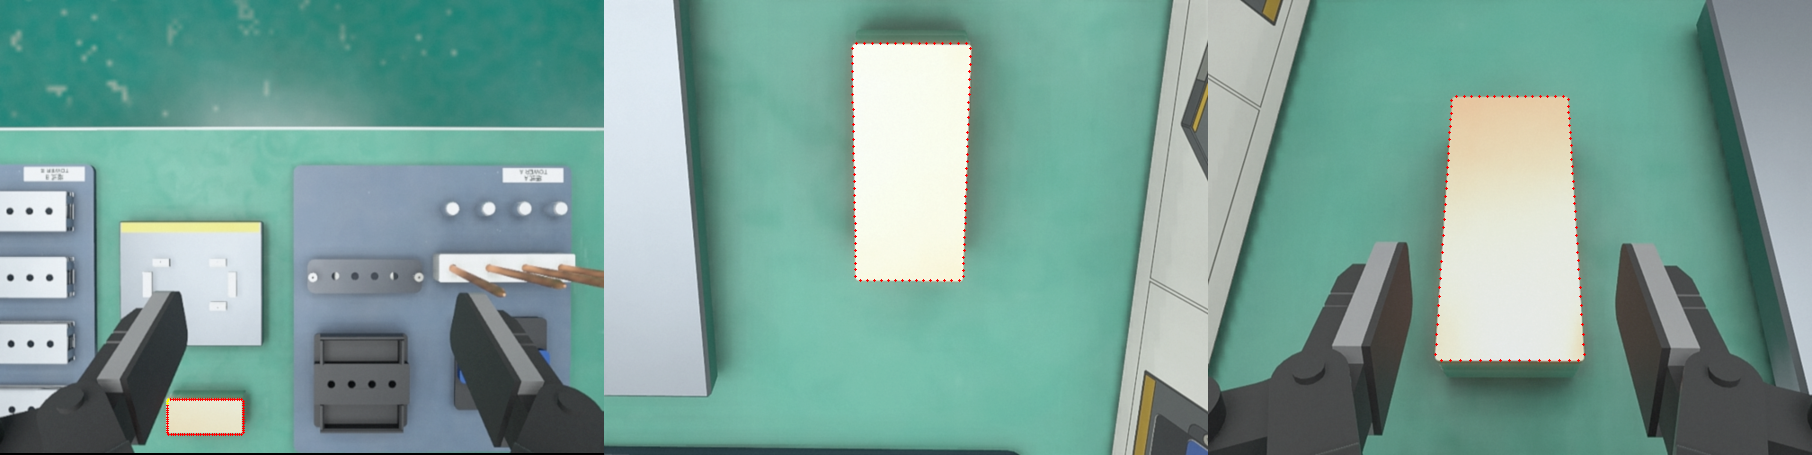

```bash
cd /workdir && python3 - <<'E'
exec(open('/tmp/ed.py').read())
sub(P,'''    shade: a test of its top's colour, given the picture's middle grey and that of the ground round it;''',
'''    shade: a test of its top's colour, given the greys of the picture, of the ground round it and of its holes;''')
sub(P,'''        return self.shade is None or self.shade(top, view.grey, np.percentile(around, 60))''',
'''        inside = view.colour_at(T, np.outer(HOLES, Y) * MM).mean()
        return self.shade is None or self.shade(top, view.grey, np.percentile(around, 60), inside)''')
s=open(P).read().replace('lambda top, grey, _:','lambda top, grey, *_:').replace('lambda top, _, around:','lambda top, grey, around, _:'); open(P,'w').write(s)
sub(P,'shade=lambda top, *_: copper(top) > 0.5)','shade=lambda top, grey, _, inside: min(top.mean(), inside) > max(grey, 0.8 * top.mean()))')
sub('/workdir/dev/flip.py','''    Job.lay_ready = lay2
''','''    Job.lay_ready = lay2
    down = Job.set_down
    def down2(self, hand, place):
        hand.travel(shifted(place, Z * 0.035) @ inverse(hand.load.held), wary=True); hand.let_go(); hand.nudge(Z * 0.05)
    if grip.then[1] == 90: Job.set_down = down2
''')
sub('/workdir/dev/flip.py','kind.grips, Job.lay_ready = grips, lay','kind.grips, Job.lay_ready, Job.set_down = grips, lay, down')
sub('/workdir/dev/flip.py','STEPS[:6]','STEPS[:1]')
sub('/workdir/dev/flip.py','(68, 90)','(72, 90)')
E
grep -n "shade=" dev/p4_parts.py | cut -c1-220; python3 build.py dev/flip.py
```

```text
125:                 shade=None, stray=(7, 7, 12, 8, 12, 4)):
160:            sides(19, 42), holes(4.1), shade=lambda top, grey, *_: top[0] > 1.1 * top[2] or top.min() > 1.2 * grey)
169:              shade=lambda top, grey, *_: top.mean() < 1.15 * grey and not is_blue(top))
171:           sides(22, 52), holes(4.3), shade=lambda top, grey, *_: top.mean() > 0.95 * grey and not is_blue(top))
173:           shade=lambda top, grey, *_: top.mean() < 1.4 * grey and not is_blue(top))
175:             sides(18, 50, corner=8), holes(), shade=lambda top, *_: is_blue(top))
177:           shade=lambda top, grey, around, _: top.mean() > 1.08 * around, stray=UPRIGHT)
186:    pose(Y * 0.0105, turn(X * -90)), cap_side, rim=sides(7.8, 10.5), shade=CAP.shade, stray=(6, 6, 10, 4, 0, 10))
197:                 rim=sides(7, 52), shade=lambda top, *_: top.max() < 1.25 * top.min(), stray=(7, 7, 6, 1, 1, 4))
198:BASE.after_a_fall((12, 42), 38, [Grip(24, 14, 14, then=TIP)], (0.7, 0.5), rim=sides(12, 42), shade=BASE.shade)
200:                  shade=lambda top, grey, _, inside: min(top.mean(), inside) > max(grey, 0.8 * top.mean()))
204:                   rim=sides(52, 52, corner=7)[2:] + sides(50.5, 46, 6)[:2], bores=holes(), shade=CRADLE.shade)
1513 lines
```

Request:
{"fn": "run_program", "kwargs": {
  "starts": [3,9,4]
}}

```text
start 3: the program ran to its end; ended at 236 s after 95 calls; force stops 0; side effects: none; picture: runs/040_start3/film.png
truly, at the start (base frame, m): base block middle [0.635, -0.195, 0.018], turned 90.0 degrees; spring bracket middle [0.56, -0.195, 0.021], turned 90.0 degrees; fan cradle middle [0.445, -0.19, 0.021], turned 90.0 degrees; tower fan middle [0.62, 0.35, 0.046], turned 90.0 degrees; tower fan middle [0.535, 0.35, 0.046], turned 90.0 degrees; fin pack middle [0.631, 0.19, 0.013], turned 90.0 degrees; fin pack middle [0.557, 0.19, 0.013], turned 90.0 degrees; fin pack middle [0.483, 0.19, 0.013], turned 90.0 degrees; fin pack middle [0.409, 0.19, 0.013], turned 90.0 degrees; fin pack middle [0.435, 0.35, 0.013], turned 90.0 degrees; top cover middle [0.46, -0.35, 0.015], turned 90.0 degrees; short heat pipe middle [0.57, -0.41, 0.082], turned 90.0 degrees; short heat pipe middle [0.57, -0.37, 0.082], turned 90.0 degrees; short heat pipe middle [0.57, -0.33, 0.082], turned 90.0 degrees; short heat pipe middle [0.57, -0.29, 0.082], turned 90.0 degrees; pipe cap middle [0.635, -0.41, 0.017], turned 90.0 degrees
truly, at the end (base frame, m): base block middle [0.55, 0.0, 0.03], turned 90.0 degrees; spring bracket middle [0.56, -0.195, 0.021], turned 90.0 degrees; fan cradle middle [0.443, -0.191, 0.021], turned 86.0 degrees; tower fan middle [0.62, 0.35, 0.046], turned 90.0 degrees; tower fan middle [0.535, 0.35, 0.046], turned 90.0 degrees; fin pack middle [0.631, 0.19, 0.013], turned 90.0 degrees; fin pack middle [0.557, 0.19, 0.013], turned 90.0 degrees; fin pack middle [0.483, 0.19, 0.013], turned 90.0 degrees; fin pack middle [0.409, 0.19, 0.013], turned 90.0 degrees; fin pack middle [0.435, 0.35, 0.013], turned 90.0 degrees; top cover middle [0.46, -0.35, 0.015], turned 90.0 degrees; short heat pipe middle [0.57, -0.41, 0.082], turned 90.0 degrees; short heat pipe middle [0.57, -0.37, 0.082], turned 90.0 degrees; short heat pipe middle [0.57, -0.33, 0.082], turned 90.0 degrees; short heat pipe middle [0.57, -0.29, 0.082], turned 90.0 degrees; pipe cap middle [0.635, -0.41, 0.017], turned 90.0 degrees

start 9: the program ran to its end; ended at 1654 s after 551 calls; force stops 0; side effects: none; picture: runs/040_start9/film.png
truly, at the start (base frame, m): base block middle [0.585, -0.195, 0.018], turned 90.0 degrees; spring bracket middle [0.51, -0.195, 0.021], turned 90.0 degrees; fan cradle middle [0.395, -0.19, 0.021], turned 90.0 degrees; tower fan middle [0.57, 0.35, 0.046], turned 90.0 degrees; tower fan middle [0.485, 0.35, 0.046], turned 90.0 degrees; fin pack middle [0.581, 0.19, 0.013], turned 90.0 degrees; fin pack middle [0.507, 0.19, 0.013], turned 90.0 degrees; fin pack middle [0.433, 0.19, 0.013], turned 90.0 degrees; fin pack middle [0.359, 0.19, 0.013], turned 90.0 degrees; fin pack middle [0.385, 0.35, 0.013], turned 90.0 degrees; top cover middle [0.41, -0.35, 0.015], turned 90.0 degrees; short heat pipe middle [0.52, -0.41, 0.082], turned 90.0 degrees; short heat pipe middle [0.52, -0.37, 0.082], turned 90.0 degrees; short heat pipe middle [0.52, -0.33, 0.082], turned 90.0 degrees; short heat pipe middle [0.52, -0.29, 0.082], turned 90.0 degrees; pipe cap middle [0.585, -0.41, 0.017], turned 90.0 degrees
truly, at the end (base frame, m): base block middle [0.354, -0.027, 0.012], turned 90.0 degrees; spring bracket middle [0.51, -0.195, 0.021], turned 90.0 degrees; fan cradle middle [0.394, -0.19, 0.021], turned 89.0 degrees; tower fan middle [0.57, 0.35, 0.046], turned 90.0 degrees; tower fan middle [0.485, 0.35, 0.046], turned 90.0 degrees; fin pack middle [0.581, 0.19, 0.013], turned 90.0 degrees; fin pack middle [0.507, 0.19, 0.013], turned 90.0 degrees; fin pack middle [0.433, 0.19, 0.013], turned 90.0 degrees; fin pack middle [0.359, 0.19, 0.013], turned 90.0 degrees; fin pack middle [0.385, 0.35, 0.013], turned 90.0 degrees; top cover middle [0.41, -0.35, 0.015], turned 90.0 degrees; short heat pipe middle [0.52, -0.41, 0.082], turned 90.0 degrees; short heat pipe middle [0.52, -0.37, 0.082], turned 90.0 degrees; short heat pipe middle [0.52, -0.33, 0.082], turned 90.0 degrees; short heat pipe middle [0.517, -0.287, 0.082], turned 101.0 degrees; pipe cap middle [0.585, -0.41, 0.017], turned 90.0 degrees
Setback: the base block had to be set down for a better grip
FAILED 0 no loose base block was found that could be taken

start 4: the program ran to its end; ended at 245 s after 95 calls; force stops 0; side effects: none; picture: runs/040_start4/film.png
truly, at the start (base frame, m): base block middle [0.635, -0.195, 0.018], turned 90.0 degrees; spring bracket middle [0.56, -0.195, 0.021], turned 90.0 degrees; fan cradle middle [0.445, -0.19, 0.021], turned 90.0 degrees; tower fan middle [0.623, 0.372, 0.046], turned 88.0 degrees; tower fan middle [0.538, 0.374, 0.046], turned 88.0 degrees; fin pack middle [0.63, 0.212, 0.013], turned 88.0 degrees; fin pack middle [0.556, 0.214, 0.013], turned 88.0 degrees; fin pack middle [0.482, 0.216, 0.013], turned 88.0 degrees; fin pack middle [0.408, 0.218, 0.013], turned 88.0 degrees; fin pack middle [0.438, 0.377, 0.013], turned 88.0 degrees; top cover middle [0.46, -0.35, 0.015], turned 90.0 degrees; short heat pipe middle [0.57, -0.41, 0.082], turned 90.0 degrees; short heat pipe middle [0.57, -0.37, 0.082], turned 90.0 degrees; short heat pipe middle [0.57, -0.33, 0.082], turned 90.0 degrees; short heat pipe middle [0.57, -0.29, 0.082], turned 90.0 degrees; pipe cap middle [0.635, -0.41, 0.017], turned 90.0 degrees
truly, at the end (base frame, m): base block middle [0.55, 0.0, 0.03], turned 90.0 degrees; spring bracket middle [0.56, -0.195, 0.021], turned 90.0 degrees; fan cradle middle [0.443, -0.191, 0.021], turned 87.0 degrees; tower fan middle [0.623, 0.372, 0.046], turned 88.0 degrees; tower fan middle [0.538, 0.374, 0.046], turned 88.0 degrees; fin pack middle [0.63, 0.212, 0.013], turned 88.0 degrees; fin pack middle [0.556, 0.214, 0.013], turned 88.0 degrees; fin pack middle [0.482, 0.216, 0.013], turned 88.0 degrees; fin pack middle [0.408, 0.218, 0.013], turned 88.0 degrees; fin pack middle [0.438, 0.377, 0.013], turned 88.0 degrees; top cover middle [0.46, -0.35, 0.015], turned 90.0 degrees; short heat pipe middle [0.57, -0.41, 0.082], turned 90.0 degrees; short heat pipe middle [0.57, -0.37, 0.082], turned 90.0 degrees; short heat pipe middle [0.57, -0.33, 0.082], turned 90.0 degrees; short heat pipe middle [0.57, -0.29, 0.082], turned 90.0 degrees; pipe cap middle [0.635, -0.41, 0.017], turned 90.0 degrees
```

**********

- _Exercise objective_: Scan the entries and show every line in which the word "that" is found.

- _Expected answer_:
sub(P,'''    shade: a test of its top's colour, given the picture's middle grey and that of the ground round it;''',
FAILED 0 no loose base block was found that could be taken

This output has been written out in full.